Ether Drops Below $2,000, Investors Eye $1,900 Support
Ethereum’s native token, Ether (ETH), has been trading below the $2,000 mark, a level that many traders consider psychologically significant. On March 10, the price of Ether slipped below this range and has since been trading at its lowest value since October 2023. This downward trend has raised concerns among investors about the potential for further losses and the possibility of a market correction.
One of the key questions on investors' minds is whether Ether can recover some of its recent losses or if traders will capitulate if the price falls below $1,900. According to data from a data analytics platform, Ethereum holders have accumulated 3.56 million ETH between $1,900 and $1,843, with an average price of $1,871. This accumulation is valued at approximately $6.65 billion, indicating a strong support level between $1,900 and $1,843. This range could potentially act as a bullish reversal zone, providing a floor for the price of Ether.
However, if Ether drops below $1,843, there is a risk of rising capitulation fears.
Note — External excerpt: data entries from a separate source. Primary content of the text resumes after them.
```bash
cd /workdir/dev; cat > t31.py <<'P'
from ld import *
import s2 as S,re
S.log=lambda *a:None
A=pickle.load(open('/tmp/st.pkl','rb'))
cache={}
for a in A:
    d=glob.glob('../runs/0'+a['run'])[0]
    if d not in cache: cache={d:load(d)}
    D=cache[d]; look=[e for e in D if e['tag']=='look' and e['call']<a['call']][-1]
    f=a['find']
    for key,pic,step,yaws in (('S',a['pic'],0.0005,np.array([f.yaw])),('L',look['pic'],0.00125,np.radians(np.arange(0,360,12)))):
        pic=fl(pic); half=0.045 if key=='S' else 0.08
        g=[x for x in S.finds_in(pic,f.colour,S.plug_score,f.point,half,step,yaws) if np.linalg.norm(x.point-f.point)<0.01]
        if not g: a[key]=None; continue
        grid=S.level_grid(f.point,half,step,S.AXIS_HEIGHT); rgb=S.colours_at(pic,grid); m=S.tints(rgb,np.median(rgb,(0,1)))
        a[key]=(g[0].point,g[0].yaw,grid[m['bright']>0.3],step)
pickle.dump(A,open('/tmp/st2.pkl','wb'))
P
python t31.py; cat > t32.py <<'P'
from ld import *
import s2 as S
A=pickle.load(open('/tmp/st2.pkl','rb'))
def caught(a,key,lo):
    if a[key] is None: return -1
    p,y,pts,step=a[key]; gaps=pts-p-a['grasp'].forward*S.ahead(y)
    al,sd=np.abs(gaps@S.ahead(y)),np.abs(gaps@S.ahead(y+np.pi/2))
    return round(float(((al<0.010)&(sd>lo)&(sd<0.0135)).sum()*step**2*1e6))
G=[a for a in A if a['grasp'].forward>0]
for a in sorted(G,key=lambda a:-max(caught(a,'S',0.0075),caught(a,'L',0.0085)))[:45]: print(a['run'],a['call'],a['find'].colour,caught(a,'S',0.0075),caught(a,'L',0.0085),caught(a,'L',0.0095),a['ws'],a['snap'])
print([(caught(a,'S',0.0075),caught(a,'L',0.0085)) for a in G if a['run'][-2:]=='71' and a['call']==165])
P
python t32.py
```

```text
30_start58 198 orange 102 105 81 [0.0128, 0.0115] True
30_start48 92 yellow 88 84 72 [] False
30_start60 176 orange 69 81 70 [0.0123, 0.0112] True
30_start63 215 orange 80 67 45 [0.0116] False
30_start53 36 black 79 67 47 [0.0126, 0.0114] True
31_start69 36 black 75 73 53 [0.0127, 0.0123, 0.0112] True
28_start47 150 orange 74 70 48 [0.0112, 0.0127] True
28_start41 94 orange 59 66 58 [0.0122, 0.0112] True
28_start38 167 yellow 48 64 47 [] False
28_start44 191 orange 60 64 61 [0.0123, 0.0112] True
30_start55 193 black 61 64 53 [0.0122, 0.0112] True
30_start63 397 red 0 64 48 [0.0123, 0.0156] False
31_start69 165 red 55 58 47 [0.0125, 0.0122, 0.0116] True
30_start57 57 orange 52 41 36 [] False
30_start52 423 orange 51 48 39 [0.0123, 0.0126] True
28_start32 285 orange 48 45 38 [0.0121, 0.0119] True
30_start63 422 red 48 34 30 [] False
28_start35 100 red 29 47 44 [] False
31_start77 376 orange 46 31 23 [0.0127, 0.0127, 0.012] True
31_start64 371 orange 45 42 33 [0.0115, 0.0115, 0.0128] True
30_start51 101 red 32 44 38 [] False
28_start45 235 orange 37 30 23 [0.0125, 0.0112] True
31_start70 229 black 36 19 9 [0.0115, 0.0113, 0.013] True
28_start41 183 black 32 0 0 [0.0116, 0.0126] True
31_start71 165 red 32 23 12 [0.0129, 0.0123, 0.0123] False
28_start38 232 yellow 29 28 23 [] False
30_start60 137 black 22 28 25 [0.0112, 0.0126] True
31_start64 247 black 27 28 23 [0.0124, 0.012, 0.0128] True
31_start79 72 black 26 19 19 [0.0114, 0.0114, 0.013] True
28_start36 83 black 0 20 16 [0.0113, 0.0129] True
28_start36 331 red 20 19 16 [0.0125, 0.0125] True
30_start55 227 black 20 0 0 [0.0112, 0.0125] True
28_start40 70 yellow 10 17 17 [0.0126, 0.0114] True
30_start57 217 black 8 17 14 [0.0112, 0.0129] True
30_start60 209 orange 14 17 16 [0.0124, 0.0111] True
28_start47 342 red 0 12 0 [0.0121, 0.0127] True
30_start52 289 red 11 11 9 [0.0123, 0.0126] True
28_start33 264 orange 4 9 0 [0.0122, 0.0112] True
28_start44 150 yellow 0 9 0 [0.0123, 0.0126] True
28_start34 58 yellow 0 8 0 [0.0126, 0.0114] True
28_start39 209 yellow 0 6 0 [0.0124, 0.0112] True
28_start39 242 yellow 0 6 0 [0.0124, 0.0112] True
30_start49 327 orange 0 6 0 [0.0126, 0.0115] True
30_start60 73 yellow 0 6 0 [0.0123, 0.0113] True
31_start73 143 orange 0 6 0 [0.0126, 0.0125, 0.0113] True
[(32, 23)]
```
Capitulation occurs when investors panic and sell their positions at a loss during a sharp market correction. If Ether consolidates below $1,843 for an extended period, the likelihood of a deeper correction increases significantly. Below this level, the size and volume of ETH accumulation are significantly lower, underscoring the importance of the $1,900 to $1,843 support range.
Additionally, the percentage of Ethereum addresses in profit has dropped to its lowest level since the start of the decade, at just under 46%. Historically, a low percentage of profitable addresses has indicated a price bottom for Ethereum. Given the high accumulation of ETH and the fewer profitable addresses, these factors may act as bullish signals, suggesting that the likelihood of Ethereum consolidating below $1,843 in the long term is decreasing.
Hitesh Malviya, the founder of DYOR crypto, noted that it is not a “great time to be bearish on ETH.” He highlighted the recent rise of real-world assets (RWAs) in the industry, with a significant increase in growth over the past 30 days and an 850% yearly increase. Ethereum and ZKsync have captured more than 80% of the total market share in this sector, indicating strong demand and potential for future growth.
The current market sentiment for Ether, as indicated by the long/short ratio, suggests a neutral market. This ratio evaluates the proportion of futures traders betting for price increases (long) versus decreases (shorts). According to a crypto data analysis website, the largest investors are more inclined toward taking long positions, while smaller investors are in the process of deleveraging. Deleveraging means unwinding risky, borrowed positions, which lowers market volatility and interest in leveraged trading.
With the current long/short ratio at 1.3, the market is experiencing low volatility and low interest in leverage, which may leave many traders exhausted and impatient. This cautious sentiment suggests that while there is potential for a recovery, the market is currently in a state of uncertainty and consolidation.